Rapid Erasure of Long-Term Memory Associations in the Cortex by an Inhibitor of PKM{zeta}

Reut Shema,1 Todd Charlton Sacktor,2 Yadin Dudai1*

Little is known about the neuronal mechanisms that subserve long-term memory persistence in the brain. The components of the remodeled synaptic machinery, and how they sustain the new synaptic or cellwide configuration over time, are yet to be elucidated. In the rat cortex, long-term associative memories vanished rapidly after local application of an inhibitor of the protein kinase C isoform, protein kinase M zeta (PKM{zeta}). The effect was observed for at least several weeks after encoding and may be irreversible.
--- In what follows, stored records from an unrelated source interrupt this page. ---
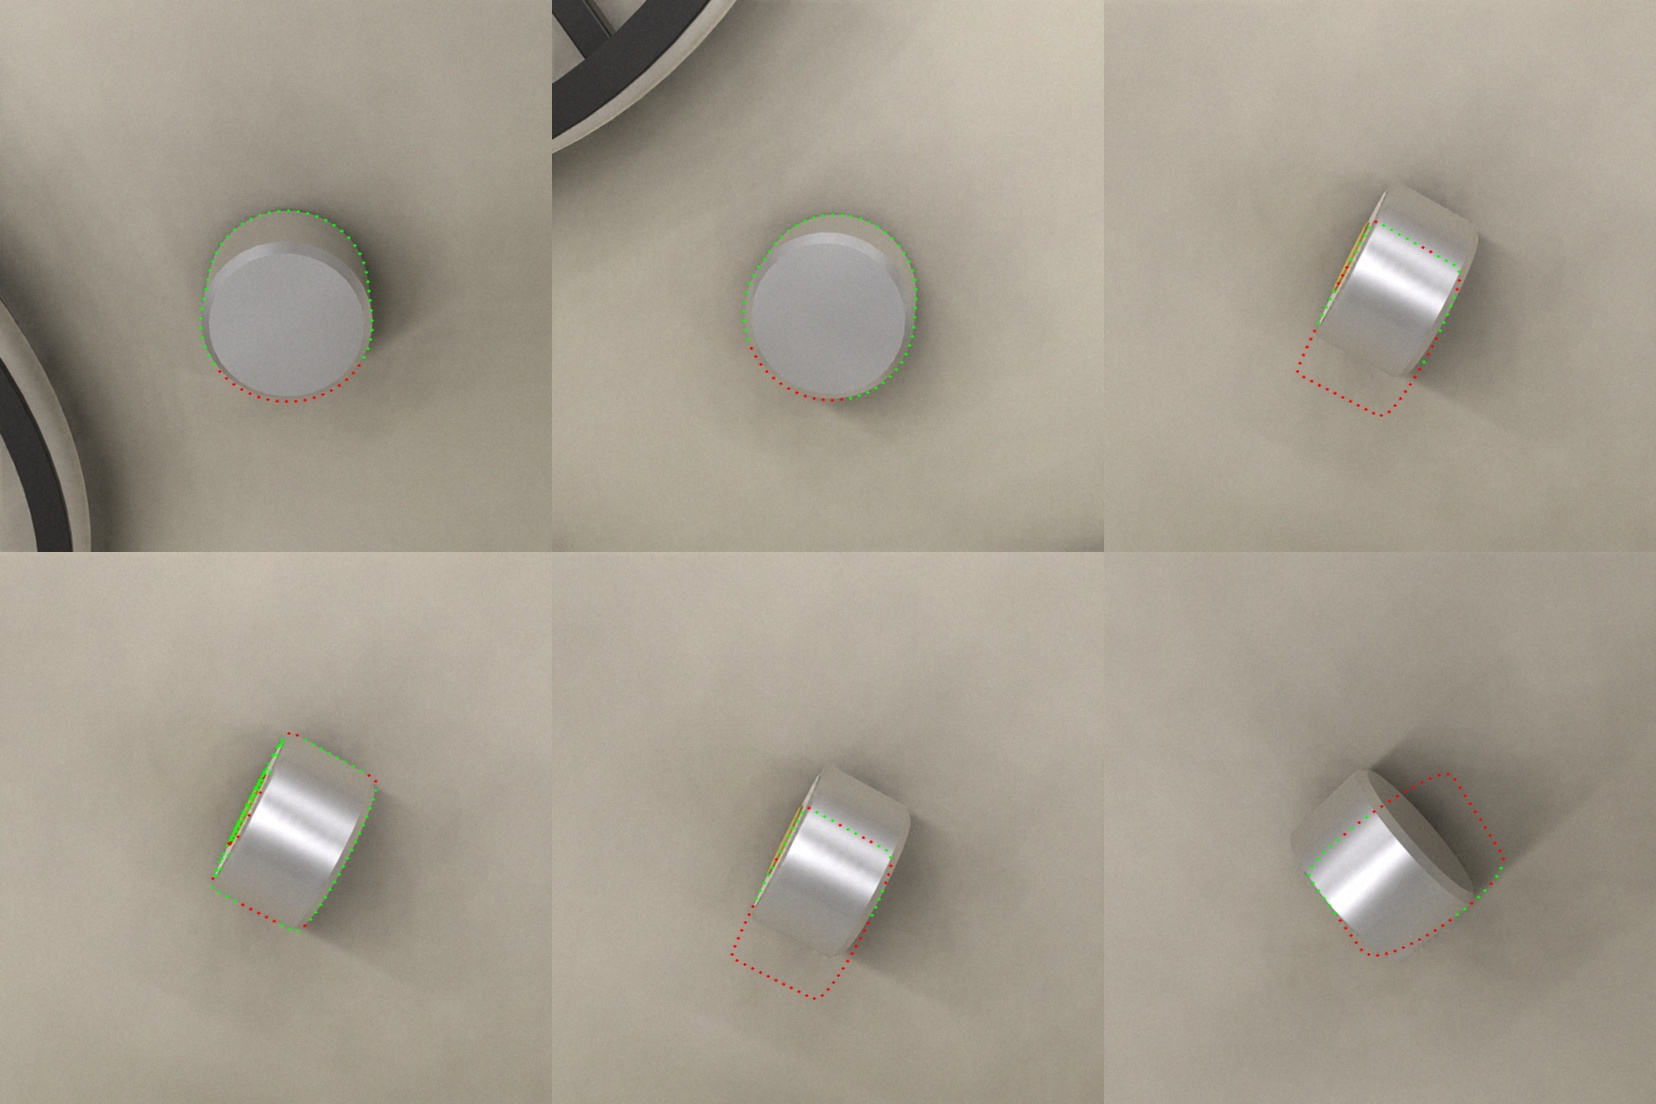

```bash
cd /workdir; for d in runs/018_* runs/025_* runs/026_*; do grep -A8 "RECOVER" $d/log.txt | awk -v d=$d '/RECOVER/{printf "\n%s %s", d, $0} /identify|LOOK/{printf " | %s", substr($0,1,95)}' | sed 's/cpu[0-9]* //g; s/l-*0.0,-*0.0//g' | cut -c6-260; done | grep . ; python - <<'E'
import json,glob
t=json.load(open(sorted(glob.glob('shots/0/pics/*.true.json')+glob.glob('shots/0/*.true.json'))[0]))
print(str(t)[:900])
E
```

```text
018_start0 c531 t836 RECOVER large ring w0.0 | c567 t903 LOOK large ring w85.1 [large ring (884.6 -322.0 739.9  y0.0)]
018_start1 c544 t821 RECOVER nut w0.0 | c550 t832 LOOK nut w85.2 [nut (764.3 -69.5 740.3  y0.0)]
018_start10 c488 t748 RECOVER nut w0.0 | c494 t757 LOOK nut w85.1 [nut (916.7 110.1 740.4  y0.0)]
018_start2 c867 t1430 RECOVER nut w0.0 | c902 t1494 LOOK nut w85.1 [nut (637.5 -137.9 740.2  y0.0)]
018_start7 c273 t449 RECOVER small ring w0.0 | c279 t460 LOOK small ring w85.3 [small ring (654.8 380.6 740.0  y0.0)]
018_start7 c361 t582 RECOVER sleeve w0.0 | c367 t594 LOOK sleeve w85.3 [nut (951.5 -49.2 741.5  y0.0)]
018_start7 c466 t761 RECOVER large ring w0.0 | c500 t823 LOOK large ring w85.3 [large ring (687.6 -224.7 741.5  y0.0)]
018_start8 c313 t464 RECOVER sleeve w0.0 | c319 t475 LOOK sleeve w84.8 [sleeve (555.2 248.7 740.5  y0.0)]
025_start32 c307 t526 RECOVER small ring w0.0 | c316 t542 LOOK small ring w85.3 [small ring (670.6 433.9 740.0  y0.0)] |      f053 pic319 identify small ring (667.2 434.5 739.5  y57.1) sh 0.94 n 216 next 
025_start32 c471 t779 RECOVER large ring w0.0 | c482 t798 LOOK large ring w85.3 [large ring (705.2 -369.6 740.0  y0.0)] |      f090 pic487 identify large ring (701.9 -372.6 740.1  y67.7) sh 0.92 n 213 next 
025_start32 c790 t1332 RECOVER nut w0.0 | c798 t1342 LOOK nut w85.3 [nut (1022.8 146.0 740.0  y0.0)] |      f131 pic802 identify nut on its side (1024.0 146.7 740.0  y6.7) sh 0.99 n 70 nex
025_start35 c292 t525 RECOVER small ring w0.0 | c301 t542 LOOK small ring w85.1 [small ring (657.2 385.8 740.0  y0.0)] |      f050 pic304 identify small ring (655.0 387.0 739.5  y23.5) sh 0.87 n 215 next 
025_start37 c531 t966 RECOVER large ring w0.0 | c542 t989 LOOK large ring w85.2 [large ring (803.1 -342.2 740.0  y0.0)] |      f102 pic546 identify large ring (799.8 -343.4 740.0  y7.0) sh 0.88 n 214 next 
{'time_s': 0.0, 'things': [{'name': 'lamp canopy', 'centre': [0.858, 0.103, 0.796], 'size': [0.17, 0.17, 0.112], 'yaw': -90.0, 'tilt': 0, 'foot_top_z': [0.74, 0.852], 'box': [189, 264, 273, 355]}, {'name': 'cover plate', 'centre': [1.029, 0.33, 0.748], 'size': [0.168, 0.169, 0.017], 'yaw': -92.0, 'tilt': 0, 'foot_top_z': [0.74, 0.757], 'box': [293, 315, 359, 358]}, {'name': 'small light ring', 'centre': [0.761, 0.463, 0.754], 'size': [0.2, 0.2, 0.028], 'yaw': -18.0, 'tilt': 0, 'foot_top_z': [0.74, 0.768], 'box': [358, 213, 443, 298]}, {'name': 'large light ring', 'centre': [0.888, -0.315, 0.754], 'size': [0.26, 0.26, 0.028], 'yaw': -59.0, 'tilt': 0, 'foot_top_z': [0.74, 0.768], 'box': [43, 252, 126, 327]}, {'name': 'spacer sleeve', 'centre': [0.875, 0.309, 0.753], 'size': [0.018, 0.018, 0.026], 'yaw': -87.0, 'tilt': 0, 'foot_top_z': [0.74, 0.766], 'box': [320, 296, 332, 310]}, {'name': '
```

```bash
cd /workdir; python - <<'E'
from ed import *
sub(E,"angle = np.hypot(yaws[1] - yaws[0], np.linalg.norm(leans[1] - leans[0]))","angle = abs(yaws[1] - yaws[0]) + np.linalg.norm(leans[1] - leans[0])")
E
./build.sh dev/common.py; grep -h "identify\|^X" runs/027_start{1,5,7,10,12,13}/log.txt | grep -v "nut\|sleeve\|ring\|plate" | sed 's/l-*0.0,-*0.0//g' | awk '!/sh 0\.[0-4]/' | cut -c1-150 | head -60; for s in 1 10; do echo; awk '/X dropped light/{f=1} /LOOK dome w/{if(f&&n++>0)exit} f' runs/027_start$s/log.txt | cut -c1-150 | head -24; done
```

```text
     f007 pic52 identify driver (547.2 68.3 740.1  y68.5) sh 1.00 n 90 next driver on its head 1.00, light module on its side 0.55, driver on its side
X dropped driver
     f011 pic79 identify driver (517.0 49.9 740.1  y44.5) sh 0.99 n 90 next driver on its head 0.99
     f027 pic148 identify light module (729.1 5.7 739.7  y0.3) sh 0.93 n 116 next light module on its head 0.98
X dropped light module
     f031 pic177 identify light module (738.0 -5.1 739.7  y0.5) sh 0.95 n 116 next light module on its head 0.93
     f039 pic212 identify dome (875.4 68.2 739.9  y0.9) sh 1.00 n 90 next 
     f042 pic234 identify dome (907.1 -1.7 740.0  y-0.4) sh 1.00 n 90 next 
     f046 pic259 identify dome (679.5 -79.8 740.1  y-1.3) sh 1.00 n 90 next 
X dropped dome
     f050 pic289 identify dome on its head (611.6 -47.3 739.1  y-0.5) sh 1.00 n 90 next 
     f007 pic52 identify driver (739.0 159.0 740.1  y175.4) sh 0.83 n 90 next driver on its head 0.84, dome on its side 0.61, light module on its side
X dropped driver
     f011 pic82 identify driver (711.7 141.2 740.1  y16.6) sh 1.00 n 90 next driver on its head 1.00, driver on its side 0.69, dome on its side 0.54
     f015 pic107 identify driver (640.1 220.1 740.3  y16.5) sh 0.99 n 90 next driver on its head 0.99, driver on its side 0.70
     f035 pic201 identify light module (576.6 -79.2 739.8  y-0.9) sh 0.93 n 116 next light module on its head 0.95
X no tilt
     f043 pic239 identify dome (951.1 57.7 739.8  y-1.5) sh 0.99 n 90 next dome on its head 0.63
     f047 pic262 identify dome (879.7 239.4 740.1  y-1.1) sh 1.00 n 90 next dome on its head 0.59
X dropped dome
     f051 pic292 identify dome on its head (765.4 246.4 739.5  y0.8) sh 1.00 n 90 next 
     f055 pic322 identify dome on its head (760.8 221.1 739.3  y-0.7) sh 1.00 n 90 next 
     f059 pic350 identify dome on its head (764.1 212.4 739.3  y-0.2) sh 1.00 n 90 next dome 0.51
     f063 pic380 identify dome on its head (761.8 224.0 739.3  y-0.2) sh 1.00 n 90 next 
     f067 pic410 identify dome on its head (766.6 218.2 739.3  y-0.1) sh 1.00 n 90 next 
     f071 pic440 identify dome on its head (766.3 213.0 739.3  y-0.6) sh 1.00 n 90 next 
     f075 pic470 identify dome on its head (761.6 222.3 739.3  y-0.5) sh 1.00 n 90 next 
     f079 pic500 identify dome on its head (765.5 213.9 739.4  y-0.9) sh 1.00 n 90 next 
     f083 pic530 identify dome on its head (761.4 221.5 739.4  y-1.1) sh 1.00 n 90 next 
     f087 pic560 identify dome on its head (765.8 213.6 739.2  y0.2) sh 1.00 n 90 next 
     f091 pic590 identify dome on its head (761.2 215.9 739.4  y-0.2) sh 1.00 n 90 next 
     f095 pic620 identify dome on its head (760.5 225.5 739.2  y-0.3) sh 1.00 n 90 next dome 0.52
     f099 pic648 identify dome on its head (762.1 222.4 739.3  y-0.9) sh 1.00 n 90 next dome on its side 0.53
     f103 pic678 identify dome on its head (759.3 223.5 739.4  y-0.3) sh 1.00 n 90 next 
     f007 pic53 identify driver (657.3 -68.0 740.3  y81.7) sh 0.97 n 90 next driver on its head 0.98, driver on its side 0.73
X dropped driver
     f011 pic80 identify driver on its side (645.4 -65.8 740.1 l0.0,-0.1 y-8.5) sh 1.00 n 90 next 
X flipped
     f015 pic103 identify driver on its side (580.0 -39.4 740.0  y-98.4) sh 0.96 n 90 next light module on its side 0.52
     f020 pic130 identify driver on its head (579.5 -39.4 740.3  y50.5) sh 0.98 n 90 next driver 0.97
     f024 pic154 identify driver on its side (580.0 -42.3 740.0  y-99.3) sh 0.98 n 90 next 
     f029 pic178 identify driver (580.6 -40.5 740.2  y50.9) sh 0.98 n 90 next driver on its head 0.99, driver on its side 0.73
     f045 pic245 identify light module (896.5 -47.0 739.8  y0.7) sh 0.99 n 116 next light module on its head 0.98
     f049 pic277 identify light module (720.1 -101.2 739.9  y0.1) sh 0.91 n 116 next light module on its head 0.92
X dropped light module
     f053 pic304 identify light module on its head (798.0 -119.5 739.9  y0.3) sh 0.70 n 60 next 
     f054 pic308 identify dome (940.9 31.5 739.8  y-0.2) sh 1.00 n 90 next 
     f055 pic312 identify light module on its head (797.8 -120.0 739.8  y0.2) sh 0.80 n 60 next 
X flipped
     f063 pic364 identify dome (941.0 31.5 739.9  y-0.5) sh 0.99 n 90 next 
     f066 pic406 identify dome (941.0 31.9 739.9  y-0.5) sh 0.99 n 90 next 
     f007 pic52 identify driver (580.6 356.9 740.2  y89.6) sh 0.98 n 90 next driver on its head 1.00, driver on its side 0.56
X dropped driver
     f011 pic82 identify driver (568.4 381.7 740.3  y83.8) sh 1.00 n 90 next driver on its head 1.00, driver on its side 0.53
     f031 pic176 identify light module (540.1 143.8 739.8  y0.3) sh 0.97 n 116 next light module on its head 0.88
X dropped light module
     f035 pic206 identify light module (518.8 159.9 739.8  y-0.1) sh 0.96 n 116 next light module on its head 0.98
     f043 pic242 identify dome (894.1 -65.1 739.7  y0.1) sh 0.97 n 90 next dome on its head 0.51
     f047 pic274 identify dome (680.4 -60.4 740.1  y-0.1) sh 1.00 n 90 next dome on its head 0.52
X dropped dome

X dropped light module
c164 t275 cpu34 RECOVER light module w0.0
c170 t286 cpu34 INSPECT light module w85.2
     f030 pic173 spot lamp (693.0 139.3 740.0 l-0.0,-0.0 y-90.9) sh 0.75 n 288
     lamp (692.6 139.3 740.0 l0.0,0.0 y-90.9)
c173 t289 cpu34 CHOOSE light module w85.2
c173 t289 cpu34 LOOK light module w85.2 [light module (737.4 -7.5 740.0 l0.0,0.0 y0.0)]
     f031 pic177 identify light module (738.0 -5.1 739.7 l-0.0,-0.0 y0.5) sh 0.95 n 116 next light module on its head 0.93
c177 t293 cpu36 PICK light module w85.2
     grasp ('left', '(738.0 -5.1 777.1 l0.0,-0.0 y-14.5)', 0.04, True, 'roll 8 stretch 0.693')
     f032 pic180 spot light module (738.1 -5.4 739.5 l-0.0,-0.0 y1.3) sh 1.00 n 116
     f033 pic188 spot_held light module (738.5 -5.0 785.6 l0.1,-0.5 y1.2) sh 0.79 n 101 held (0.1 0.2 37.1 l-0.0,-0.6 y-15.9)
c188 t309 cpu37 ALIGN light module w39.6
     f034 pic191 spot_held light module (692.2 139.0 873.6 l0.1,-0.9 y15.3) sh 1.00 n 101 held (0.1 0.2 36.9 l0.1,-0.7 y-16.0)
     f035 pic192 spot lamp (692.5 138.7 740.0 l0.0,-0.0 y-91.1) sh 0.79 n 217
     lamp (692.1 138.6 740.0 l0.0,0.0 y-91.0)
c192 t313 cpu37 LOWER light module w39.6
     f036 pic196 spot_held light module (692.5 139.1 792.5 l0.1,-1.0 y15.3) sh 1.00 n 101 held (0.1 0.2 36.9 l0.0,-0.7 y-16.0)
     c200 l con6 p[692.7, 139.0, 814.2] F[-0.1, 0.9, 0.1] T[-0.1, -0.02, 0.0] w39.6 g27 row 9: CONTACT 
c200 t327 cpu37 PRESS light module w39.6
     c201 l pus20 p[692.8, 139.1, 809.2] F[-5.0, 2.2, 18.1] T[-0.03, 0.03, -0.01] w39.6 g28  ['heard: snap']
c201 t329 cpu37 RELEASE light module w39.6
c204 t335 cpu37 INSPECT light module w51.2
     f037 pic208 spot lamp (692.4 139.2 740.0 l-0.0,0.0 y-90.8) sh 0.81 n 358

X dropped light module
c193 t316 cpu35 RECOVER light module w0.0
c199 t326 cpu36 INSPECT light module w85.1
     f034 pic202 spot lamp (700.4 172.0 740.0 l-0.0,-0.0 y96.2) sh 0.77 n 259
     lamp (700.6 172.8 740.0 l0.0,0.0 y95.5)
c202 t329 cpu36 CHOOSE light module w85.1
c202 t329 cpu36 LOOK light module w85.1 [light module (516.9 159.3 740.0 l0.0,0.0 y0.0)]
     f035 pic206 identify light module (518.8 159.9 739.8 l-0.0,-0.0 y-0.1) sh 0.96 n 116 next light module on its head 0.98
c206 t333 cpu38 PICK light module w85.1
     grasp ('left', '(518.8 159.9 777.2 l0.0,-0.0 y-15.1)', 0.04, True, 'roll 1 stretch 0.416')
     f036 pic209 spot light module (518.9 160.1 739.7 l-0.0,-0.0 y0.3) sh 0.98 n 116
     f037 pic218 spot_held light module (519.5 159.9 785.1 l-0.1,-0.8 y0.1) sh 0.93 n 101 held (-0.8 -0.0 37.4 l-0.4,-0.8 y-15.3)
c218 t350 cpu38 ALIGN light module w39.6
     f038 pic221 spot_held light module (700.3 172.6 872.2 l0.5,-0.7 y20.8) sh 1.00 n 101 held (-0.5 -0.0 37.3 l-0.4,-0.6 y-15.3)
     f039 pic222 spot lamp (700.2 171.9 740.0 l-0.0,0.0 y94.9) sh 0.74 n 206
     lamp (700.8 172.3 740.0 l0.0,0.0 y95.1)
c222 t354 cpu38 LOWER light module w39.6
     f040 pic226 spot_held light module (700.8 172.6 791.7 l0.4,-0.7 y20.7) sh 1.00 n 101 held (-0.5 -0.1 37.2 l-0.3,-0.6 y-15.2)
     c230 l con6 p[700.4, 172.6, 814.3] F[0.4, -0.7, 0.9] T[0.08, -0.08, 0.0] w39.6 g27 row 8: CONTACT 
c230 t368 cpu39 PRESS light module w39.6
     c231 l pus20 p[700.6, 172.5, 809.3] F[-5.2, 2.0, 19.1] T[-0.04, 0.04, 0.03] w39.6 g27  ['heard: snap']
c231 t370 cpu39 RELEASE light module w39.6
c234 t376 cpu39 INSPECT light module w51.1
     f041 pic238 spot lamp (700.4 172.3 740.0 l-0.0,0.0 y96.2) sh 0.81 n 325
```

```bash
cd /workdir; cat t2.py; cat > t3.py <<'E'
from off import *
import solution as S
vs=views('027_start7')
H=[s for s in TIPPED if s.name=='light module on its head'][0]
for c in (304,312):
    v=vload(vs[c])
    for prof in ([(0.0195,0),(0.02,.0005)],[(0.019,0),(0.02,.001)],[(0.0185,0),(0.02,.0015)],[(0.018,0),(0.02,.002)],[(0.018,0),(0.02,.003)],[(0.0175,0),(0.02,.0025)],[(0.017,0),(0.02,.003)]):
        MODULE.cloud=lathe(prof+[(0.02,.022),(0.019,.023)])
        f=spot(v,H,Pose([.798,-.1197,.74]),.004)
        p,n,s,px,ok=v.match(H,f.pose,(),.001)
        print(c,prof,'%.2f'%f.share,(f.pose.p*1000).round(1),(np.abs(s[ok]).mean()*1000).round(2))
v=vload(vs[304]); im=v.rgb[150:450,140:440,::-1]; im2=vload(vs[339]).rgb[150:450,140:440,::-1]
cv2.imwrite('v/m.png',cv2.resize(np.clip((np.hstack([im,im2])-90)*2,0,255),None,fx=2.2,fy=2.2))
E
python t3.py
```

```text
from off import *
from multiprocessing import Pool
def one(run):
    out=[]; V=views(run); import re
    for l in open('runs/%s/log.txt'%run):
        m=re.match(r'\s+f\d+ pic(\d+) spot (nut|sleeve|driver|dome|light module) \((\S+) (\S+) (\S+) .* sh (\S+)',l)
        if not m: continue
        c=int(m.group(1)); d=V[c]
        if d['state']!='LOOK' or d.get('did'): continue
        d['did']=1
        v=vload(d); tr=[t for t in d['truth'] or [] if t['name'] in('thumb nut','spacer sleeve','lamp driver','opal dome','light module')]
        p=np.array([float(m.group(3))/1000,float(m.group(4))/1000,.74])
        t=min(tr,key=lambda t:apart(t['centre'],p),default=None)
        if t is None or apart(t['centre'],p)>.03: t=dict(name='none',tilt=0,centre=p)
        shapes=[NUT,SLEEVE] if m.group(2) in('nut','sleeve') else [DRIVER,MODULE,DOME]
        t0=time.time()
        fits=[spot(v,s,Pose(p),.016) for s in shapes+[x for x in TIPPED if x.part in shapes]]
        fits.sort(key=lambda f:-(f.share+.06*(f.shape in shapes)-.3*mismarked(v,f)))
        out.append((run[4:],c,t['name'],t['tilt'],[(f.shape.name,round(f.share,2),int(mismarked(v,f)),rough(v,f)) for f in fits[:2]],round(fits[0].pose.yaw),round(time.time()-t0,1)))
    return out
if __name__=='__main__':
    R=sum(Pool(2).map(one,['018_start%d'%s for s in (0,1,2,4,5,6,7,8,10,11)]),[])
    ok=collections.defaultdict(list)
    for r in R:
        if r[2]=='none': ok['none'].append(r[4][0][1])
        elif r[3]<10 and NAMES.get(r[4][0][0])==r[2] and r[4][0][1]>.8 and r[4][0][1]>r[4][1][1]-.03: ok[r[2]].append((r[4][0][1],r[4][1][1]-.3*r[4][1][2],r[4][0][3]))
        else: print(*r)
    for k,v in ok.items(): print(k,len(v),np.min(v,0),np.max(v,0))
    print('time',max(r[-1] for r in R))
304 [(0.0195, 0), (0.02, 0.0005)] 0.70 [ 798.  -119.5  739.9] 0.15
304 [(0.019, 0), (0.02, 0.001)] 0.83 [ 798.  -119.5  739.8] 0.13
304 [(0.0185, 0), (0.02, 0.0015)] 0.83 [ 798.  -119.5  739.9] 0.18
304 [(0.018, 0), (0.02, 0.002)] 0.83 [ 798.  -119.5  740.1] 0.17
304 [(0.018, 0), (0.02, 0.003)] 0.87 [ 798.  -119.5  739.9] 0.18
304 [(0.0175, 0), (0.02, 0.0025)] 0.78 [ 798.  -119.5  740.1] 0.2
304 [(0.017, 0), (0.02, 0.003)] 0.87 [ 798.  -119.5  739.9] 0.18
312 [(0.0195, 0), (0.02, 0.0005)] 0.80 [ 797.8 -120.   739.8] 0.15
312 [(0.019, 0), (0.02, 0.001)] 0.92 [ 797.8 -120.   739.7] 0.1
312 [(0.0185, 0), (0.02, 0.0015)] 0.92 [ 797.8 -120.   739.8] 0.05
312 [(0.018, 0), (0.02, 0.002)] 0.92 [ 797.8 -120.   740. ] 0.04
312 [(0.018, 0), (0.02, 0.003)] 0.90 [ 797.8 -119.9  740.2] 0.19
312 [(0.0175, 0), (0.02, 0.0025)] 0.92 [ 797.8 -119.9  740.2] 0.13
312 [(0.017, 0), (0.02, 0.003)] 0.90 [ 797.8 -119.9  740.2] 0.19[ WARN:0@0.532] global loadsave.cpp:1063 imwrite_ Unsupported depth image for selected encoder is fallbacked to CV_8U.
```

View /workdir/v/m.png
In the neocortex, which is assumed to be the repository of multiple types of long-term memory, persistence of memory is thus dependent on ongoing activity of a protein kinase long after that memory is considered to have consolidated into a long-term stable form.

1 Department of Neurobiology, The Weizmann Institute of Science, Rehovot 76100, Israel.
2 Departments of Physiology, Pharmacology, and Neurology, The Robert F. Furchgott Center for Neural and Behavioral Science, SUNY Downstate Medical Center, 450 Clarkson Avenue, Brooklyn, NY 11203, USA.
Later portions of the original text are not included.